Continuous monitoring and oversight. Governance cannot be contracted out. No matter what approach is adopted, government’s responsibility is to make sure that service delivery is effective. The process begins with developing a strong work statement; without it, evaluation of performance is impossible. Cities have used a combination of methods to ensure contract compliance.

 

Persistence and flexibility.  Openness and willingness to change are essential in a process that by definition is continually reexamining the way in which government does business.

 

2. INTRODUCTION

 

            “I’d like to see the government get out of war altogether,” wrote Joseph Heller in Catch-22 (1961), “and leave the whole feud to private industry.”  Though few take so extreme a position today, governments at all levels are rethinking the ways they provide services and conduct business.  Stereotyped as stagnant and wasteful, many administrations have been prompted to question whether a public monopoly is the best vehicle for serving the public interest. Increasingly in their search, elected officials and public administrators are looking to competition as a beacon in an uncertain political landscape.  Though shifting from a bureaucratic to a more entrepreneurial model is no panacea, governments from Boston to Bahrain have found that introducing competition can generate greater efficiency, responsiveness, and innovation in the provision of services.

 

            Prodded by an increasingly demanding public, governments in the 1960s began to rethink the ways they performed, and since then the public sector has arguably been at its most introspective and innovative on the municipal level.  In the 1970s and particularly the 1980s, when the federal government withdrew from urban aid, taxpayers revolted, recession-plagued states reduced local assistance, and cities began to experience severe fiscal stress, market-oriented strategies won many adherents.  In the 1990s Age of Accountability, both public and private sectors became obsessed with measuring inputs, outputs, and impact in their pursuit of the “better, faster, cheaper” grail.  The old management adage, “what gets measured gets done” has been elevated to a mantra.  Stimulated by the adoption of ISO 9000 quality standards as one of the requirements of European buyers, U.S. companies have been forced to assess the ways in which all systems and processes in their operations affect the quality of their products.  When they began to see the bottom line operating efficiency impacts effected by their new quality-driven focus on measurement, businesses became true believers.

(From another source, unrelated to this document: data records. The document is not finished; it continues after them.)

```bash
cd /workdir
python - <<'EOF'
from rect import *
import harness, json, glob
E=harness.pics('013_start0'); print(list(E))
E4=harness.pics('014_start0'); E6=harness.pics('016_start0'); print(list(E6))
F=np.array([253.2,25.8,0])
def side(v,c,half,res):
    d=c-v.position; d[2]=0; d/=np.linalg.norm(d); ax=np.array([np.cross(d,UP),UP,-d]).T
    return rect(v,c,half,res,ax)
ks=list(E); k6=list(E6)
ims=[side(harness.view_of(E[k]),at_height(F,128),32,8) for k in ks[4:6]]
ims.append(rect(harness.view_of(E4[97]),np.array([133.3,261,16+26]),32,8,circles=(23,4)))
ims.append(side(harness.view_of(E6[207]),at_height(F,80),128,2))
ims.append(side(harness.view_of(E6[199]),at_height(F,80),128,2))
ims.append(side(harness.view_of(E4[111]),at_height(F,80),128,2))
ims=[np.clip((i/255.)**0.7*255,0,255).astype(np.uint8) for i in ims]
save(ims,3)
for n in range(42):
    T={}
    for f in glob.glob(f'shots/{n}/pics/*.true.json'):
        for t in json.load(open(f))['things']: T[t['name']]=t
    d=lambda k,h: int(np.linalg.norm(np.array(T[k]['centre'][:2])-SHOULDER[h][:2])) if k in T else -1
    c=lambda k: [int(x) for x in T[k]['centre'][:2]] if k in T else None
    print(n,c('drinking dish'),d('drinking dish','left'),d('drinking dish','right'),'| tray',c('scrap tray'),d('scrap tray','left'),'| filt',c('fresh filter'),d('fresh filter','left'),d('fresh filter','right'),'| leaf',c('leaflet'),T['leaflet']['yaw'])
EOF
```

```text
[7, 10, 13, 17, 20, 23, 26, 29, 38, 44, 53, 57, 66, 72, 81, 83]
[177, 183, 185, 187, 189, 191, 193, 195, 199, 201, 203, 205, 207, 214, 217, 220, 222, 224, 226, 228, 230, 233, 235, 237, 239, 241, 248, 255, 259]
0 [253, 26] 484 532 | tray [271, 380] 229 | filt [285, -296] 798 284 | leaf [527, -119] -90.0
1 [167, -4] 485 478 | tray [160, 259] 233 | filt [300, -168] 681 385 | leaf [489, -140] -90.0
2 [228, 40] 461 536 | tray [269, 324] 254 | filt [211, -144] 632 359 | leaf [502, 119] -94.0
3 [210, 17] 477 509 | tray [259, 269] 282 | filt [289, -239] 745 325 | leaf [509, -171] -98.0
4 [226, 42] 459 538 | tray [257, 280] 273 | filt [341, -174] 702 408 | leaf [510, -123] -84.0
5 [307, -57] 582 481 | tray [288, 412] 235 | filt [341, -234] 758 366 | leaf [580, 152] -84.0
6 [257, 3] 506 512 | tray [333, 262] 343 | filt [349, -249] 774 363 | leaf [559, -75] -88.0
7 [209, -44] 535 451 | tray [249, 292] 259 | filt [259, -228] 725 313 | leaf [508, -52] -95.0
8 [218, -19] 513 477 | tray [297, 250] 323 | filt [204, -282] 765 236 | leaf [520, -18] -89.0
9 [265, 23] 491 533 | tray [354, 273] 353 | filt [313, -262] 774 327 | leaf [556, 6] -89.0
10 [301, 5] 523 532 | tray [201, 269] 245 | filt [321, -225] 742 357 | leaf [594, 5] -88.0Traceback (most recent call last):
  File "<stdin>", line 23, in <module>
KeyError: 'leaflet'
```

The U.S. Department of Commerce, ever mindful of the nation’s companies’ global competitiveness, gives its most eagerly sought honor, the Malcolm Baldrige Award, to organizations in business and government that meet the highest quality standards.  Service sector industries, including government, have been slower to see productivity gains than have manufacturers, but techniques are improving and notable successes, such as Federal Express (the first service company to receive the Baldrige award), Nordstrom, and Ritz Carlton Hotels, have inspired imitation.

 

Performance-based government

 

The movement that spawned Total Quality Management and all its progeny has taken flight in the public sector as “performance-based government.” The basic premise is that
“if you want better management, untie the managers’ hands and let them manage.  Hold them accountable for results – not for following silly rules” (Osborne 1998).  The new governance approach encourages managers and workers to innovate in order to achieve higher efficiency, in many cases by removing their monopoly on providing services.  But while competition may be one of its underlying tenets, the “reinventing government” guru David Osborne includes many tactics in the toolkit: “contracting out, public vs. private competition, performance bonuses, group bonuses, total quality management, customer surveys, business process reengineering, internal markets, ‘one-stop shopping’ and more” (Osborne 1998).

 

Privatization is not the goal of these efforts.  “The issue is not public or private,” according to former Indianapolis Mayor Stephen Goldsmith in an interview for the New York Times, “the problem is monopolies. If you bring in a private contractor with a monopoly, you’re not going to be any better off – maybe worse” (Johnson 1995).  As Chicago Mayor Richard Daley said at a 1994 big city mayors conference focused on revolutionary urban governance:

 

One recent development signals a real victory in the effort to make government more competitive. This year, we deprivatized one particular program we first bid out three years ago:  maintenance of street sweepers and garbage trucks.  Today we can do it cheaper in-house.  This sends an important message to city employees who harbor suspicions about privatization. I have not embraced privatization so wholeheartedly that I have forgotten the bottom line – which is better service at lower cost.  If city departments can do a job more efficiently than outside firms, they should do it.  They’re encouraged to compete for the contract.  In and of itself, privatization is not a goal.  And it is by no means the only tool to make government more efficient (speech by Mayor Richard Daley, included in proceedings by Reason Public Policy Institute 1994).

 

            Calibrating and recalibrating the public and private sector roles in provision of services to the American citizenry has been underway since the country began.  Thomas Jefferson said, “It is better for the public to procure at the common market whatever the market can supply, because there it is by competition kept up in its quality and reduced to its minimum price”[1]

 

            Osborne (1996) identifies five basic strategies for moving organizations from the bureaucratic to an entrepreneurial model:

 

·        Core strategy – 1) Strip away functions and missions that do not contribute to the primary purpose of a public organization, by abandoning, devolving, selling, or leasing them;

2) Separate regulatory functions of government from service functions; 3) Create new steering mechanisms, such as the Oregon Progress Board, a representative body that sets long term goals (the Oregon Benchmarks), measures progress, and reports to elected officials and the public on results.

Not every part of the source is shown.